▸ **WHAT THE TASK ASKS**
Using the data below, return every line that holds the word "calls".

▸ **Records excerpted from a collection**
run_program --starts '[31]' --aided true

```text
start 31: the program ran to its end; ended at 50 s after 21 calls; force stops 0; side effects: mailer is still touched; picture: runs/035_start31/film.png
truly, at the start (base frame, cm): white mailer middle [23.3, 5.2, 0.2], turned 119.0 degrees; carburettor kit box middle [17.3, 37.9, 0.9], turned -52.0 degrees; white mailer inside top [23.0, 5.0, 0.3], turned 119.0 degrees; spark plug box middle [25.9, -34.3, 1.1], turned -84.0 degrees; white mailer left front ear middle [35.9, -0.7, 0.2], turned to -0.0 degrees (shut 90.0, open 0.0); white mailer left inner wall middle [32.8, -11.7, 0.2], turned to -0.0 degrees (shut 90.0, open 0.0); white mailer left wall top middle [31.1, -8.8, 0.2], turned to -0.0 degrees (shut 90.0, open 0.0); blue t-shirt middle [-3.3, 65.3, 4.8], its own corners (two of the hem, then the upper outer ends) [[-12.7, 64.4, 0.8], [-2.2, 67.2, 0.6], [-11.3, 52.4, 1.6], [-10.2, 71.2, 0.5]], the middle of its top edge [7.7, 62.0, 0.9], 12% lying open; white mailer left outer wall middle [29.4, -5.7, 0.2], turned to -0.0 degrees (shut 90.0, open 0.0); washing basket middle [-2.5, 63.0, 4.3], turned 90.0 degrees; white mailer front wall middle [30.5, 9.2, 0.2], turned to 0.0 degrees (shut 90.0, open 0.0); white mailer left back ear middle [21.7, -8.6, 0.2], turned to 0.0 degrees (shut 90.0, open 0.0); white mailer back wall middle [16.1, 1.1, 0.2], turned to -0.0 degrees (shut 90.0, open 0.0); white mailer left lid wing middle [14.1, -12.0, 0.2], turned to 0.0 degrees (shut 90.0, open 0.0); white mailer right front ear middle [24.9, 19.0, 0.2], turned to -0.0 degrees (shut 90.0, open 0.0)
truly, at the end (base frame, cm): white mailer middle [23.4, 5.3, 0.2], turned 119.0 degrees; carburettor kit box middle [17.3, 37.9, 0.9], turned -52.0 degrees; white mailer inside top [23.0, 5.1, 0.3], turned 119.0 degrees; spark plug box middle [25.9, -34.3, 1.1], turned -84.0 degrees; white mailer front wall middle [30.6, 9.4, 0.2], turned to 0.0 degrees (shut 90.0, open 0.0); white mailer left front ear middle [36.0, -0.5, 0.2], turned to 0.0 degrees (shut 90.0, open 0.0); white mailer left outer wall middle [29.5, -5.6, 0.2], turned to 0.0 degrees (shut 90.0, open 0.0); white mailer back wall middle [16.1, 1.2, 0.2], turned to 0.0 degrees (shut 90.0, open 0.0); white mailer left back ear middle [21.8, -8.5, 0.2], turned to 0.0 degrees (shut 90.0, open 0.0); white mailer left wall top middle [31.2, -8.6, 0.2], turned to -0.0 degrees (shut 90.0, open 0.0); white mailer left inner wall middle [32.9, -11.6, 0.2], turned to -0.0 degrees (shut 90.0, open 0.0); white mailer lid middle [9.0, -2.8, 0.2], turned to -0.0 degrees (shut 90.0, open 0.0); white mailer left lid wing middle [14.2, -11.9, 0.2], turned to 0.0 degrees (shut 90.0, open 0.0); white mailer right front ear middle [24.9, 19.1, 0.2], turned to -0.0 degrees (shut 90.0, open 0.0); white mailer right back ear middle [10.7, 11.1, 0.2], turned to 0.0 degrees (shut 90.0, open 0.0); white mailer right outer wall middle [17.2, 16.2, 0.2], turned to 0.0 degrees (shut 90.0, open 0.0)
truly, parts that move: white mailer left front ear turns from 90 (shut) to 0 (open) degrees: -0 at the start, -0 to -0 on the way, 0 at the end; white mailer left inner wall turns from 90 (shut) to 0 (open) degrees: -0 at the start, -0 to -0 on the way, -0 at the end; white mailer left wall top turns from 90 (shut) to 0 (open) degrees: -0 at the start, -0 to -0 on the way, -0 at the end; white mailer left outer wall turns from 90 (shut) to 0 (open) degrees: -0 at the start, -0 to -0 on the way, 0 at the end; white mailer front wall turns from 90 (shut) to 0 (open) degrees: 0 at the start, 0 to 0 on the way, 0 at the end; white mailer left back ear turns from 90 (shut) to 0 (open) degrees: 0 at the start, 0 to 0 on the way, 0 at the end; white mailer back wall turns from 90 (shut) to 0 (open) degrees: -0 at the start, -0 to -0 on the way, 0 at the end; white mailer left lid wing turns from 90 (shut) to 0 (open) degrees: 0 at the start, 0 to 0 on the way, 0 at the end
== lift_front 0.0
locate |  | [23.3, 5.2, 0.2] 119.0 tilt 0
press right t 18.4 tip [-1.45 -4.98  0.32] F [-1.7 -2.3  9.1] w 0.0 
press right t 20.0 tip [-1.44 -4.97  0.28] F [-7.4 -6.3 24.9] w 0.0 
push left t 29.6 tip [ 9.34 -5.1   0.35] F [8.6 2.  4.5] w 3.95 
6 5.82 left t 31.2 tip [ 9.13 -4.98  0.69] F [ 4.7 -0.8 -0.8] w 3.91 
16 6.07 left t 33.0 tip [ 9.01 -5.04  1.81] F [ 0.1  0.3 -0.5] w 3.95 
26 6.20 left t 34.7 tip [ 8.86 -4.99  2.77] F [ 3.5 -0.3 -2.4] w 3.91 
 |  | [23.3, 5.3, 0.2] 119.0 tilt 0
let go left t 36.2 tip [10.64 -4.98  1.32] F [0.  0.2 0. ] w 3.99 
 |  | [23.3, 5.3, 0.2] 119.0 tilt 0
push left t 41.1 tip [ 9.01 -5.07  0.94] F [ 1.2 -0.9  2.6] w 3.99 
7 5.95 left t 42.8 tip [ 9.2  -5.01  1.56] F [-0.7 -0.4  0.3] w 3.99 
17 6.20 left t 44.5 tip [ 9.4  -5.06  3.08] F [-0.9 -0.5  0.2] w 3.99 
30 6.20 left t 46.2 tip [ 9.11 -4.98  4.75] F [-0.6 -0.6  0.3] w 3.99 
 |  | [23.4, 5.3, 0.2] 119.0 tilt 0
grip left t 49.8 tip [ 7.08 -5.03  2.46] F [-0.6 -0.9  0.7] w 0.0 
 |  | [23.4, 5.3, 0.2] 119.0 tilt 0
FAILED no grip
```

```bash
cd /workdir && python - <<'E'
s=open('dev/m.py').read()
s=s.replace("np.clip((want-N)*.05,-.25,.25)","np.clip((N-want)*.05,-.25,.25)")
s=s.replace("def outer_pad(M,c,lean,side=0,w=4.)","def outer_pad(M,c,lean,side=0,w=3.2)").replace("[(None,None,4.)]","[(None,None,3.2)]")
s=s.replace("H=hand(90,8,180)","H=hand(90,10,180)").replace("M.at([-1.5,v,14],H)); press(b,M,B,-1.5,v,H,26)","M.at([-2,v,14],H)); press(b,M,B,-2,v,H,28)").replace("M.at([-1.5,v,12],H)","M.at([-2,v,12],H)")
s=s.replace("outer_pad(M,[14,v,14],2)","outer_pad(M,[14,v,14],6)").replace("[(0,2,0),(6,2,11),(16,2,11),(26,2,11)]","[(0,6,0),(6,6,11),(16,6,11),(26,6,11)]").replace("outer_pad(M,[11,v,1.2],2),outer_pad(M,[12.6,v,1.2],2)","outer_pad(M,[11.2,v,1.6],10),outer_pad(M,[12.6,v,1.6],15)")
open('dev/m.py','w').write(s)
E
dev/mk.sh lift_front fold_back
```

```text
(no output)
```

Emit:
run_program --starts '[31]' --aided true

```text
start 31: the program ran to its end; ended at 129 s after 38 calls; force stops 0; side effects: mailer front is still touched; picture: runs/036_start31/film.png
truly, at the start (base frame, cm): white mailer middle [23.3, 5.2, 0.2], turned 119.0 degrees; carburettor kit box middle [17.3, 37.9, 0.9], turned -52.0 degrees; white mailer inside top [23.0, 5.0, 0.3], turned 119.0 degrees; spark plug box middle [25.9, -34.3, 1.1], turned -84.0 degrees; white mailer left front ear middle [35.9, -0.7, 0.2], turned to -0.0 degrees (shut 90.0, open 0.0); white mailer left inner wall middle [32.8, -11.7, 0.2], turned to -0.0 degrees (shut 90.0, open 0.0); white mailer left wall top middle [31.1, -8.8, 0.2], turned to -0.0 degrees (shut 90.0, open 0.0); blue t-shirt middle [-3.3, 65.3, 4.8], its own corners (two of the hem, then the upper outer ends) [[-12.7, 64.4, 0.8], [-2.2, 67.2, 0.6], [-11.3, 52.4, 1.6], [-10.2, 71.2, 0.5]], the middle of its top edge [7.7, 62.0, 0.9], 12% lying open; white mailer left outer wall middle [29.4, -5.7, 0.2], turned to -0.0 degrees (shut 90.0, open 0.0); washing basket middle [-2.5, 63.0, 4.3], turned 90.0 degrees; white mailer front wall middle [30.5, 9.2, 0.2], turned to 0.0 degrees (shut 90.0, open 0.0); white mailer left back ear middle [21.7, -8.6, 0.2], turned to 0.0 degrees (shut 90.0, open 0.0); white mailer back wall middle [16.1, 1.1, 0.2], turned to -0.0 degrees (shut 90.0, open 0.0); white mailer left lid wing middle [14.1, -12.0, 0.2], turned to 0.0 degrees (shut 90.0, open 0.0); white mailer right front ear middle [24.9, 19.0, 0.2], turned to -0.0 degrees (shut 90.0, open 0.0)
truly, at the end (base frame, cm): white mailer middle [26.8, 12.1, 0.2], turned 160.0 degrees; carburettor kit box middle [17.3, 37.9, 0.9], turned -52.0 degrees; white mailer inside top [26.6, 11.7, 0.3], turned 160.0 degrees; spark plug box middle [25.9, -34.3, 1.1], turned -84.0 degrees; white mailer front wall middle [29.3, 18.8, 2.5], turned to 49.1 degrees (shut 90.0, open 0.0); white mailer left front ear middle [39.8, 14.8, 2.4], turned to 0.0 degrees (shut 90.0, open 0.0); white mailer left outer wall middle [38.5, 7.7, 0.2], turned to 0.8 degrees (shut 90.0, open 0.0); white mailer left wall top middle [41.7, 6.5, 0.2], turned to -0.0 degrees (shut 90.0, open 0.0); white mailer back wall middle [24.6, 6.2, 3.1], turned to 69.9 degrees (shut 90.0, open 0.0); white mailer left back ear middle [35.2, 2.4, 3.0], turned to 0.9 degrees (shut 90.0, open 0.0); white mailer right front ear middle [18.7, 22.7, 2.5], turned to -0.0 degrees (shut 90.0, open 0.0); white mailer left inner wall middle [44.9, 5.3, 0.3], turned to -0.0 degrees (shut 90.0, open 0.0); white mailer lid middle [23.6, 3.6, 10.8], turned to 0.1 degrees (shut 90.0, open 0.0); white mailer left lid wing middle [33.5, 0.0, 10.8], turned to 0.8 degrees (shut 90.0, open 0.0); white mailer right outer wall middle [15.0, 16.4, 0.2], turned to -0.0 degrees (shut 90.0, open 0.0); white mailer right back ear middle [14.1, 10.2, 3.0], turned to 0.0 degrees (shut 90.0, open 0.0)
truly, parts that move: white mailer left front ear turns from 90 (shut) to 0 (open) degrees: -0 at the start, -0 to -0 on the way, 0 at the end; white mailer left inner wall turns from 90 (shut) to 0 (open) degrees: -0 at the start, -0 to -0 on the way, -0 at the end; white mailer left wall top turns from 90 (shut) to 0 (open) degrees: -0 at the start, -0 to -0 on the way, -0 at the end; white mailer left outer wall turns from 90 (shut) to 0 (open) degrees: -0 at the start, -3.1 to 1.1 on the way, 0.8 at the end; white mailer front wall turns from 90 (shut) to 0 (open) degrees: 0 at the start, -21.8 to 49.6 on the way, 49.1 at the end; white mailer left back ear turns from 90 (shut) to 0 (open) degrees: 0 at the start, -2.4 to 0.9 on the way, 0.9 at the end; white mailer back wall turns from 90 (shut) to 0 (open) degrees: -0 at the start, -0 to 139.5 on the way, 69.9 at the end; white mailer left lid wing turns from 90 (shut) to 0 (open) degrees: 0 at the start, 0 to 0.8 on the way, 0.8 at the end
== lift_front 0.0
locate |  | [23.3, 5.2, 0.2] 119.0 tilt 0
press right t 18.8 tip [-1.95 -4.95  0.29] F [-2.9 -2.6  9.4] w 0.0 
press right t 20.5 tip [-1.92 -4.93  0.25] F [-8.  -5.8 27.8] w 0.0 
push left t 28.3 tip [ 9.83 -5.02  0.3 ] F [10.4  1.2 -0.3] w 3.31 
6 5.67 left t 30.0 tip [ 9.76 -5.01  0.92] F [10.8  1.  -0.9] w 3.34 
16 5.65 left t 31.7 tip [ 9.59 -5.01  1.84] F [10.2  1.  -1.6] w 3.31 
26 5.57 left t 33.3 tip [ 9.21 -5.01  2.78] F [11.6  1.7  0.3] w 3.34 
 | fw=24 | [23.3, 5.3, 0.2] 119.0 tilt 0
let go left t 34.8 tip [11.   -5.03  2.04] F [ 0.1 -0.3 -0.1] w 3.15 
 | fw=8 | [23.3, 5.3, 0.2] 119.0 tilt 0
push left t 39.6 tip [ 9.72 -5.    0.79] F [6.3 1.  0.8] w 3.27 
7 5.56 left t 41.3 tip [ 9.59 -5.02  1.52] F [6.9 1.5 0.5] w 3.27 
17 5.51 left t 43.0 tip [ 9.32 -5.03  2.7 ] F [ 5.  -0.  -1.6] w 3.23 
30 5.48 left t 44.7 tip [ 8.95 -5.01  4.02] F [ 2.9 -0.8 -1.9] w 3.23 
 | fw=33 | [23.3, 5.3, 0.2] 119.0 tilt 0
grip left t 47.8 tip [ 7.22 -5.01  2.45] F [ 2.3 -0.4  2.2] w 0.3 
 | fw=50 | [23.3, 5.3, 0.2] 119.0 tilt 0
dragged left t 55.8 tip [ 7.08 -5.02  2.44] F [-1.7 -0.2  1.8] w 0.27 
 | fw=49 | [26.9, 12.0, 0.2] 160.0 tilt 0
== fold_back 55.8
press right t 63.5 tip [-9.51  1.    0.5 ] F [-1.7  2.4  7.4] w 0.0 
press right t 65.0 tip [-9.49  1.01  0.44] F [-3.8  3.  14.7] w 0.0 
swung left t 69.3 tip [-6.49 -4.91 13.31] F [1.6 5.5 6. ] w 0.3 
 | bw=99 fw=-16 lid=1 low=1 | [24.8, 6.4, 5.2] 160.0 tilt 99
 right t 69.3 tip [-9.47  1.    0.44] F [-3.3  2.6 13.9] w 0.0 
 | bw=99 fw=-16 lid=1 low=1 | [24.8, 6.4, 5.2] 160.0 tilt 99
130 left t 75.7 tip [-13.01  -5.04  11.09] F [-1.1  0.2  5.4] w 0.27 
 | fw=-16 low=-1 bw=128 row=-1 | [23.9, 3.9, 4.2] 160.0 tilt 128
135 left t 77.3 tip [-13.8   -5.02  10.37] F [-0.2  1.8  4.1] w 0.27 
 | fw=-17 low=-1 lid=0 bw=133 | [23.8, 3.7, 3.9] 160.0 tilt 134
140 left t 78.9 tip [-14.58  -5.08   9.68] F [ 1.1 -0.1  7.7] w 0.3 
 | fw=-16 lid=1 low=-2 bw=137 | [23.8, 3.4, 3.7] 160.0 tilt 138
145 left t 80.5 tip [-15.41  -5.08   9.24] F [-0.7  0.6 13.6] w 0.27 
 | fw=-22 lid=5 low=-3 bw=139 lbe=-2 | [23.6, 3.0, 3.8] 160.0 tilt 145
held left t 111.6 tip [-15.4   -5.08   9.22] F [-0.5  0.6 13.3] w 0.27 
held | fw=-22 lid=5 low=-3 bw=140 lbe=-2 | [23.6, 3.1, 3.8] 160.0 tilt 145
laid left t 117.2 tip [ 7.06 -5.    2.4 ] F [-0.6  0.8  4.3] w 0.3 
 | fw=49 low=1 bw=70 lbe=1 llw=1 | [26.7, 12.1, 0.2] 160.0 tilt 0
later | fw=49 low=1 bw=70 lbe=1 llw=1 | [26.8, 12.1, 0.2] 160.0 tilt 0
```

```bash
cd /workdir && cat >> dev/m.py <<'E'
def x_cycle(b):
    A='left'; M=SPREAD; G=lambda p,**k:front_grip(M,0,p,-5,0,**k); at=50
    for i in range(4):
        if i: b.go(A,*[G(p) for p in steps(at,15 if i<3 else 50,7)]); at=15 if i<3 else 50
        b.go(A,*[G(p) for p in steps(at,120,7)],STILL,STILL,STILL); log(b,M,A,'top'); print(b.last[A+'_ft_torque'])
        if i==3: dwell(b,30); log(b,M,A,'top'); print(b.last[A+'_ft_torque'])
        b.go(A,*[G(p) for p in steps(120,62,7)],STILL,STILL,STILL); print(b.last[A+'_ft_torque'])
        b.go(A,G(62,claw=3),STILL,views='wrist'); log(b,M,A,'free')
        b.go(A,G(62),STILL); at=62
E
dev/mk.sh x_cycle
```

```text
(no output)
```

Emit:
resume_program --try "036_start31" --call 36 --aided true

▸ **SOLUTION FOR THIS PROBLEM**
start 31: the program ran to its end; ended at 50 s after 21 calls; force stops 0; side effects: mailer is still touched; picture: runs/035_start31/film.png
start 31: the program ran to its end; ended at 129 s after 38 calls; force stops 0; side effects: mailer front is still touched; picture: runs/036_start31/film.png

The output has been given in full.